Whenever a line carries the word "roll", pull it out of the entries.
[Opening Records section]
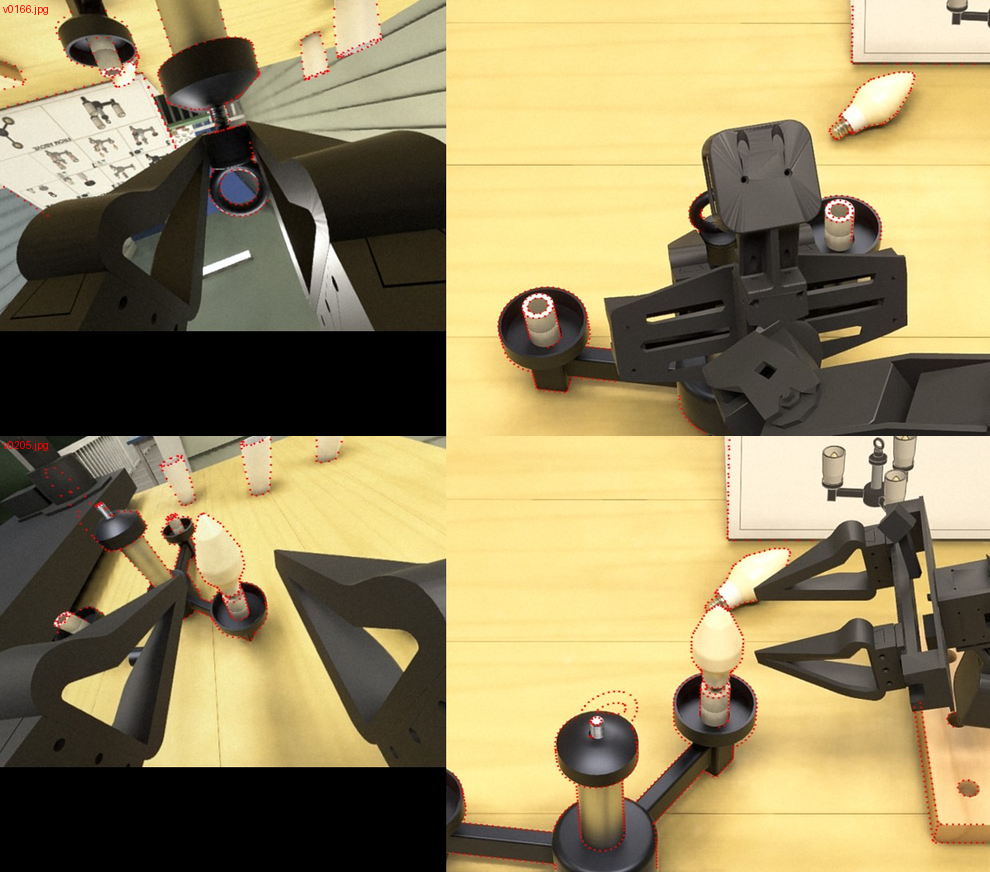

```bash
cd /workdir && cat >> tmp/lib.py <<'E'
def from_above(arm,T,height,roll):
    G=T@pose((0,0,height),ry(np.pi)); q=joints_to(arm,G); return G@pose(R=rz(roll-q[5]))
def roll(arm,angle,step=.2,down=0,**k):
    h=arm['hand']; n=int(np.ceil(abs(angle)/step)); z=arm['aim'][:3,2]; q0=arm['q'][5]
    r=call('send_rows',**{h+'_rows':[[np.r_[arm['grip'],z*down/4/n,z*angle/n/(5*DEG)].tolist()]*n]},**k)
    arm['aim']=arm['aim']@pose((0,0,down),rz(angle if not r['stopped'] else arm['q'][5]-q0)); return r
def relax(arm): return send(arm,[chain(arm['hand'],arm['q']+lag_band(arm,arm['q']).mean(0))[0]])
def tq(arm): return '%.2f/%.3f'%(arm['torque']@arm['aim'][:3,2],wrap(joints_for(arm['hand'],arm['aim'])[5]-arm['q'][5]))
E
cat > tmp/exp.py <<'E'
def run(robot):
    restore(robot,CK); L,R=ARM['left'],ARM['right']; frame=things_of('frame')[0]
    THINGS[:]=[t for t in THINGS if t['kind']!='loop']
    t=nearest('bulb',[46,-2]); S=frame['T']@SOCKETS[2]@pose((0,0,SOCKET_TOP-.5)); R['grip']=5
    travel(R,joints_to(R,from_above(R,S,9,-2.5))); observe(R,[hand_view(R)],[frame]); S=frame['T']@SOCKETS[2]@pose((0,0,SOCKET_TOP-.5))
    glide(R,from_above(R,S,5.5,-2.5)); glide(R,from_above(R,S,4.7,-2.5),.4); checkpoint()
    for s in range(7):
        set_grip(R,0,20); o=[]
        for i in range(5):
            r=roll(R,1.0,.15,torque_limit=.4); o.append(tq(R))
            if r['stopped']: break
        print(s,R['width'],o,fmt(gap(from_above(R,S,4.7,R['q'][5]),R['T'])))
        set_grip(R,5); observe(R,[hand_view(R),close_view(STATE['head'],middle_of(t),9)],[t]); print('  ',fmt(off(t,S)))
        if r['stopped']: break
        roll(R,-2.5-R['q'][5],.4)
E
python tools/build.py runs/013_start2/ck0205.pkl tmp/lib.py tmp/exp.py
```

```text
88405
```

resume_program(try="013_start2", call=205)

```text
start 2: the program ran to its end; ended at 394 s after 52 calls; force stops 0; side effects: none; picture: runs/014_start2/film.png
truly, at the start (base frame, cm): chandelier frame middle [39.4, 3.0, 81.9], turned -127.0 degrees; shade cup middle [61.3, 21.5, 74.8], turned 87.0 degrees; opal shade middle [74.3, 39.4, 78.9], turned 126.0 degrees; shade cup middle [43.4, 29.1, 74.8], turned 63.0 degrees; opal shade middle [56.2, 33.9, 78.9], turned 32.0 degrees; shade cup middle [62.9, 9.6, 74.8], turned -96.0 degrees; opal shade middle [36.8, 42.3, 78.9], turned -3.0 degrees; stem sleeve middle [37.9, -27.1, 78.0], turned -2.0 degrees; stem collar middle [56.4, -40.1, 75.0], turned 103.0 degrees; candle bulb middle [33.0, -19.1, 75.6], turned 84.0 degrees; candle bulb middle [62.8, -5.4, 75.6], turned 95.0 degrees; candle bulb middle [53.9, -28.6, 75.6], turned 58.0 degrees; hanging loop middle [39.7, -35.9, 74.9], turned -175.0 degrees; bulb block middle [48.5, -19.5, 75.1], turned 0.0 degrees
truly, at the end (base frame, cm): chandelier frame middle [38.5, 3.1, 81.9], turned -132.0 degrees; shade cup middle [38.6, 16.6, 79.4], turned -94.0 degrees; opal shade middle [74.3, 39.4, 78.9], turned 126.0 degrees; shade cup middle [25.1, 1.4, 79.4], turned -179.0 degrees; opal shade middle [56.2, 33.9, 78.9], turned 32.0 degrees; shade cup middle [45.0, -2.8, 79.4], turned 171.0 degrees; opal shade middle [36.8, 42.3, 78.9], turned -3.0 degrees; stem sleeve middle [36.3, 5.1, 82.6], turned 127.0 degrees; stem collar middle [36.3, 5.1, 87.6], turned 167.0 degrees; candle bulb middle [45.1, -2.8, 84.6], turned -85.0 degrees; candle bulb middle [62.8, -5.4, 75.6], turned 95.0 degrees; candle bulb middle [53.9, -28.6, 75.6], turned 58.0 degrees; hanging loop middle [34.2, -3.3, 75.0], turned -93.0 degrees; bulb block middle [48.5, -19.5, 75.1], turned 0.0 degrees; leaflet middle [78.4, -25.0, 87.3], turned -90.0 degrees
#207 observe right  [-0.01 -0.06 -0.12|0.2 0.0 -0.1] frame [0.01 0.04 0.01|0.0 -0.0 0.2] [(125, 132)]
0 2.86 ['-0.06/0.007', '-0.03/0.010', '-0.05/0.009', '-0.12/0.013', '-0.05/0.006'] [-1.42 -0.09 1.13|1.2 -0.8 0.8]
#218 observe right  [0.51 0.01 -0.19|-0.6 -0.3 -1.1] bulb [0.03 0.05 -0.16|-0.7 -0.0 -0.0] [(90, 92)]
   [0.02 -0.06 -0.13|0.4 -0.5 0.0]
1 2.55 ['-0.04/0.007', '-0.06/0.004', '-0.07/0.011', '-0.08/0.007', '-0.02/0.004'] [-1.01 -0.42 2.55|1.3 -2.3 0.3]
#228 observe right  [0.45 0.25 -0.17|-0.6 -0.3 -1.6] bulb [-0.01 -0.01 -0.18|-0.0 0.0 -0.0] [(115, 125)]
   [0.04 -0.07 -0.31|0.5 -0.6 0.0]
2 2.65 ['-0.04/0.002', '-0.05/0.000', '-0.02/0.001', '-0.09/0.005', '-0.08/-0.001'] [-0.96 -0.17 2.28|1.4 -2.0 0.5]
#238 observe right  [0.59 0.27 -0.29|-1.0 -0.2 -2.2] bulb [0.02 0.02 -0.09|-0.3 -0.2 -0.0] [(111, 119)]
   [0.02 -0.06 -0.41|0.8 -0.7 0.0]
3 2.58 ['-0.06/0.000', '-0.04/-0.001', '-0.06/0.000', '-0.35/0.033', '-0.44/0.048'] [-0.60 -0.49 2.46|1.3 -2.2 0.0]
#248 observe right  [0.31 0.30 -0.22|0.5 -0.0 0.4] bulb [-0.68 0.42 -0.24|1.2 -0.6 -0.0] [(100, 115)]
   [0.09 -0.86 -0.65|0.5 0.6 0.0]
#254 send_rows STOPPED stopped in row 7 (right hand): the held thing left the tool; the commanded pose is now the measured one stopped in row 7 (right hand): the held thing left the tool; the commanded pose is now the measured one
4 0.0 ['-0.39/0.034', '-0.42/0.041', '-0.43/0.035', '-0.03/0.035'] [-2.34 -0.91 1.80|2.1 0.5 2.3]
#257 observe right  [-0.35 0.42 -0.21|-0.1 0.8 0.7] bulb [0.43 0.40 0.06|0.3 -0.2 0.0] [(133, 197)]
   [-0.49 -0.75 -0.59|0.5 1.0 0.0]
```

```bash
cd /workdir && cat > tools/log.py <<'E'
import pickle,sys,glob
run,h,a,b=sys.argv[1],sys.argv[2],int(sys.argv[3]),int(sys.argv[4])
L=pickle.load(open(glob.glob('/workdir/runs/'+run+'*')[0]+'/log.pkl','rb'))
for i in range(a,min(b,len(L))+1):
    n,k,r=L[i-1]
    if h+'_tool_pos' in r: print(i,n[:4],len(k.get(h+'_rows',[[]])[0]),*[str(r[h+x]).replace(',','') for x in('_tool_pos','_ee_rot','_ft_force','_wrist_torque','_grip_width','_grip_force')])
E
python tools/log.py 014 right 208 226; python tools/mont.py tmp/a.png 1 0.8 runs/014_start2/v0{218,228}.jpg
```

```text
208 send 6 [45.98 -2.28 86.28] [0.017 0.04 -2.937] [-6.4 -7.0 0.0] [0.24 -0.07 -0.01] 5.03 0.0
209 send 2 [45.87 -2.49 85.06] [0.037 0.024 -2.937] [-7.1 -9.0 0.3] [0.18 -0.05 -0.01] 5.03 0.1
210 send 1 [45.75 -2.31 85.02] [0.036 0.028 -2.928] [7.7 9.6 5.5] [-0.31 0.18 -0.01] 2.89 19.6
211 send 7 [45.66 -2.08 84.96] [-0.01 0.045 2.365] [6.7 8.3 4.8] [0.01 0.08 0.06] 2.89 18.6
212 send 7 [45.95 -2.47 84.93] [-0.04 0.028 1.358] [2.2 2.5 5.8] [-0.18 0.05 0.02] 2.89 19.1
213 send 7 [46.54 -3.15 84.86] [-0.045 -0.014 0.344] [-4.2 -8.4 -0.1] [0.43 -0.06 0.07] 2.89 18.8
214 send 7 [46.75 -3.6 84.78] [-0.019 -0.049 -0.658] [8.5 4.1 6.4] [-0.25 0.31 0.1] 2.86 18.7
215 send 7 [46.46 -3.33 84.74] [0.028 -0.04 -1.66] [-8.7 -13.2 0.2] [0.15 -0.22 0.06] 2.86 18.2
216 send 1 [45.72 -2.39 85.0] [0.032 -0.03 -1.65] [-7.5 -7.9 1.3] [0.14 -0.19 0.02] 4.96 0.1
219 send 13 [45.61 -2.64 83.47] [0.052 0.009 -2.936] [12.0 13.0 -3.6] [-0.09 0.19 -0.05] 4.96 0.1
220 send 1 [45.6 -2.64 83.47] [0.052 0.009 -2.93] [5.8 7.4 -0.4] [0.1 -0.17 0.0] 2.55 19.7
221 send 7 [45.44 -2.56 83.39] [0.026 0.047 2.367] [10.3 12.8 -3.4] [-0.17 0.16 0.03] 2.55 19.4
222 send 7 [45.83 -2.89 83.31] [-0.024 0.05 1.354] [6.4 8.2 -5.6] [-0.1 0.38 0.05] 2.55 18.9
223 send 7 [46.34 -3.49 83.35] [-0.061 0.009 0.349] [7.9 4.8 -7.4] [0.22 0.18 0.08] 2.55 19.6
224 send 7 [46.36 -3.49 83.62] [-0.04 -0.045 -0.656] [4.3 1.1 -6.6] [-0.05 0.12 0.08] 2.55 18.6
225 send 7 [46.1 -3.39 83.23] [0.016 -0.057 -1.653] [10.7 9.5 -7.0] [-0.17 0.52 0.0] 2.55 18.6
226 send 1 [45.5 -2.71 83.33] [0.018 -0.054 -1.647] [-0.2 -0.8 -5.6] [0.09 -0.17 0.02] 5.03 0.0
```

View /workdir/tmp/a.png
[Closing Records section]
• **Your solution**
def from_above(arm,T,height,roll):
    G=T@pose((0,0,height),ry(np.pi)); q=joints_to(arm,G); return G@pose(R=rz(roll-q[5]))
def roll(arm,angle,step=.2,down=0,**k):
            r=roll(R,1.0,.15,torque_limit=.4); o.append(tq(R))
        roll(R,-2.5-R['q'][5],.4)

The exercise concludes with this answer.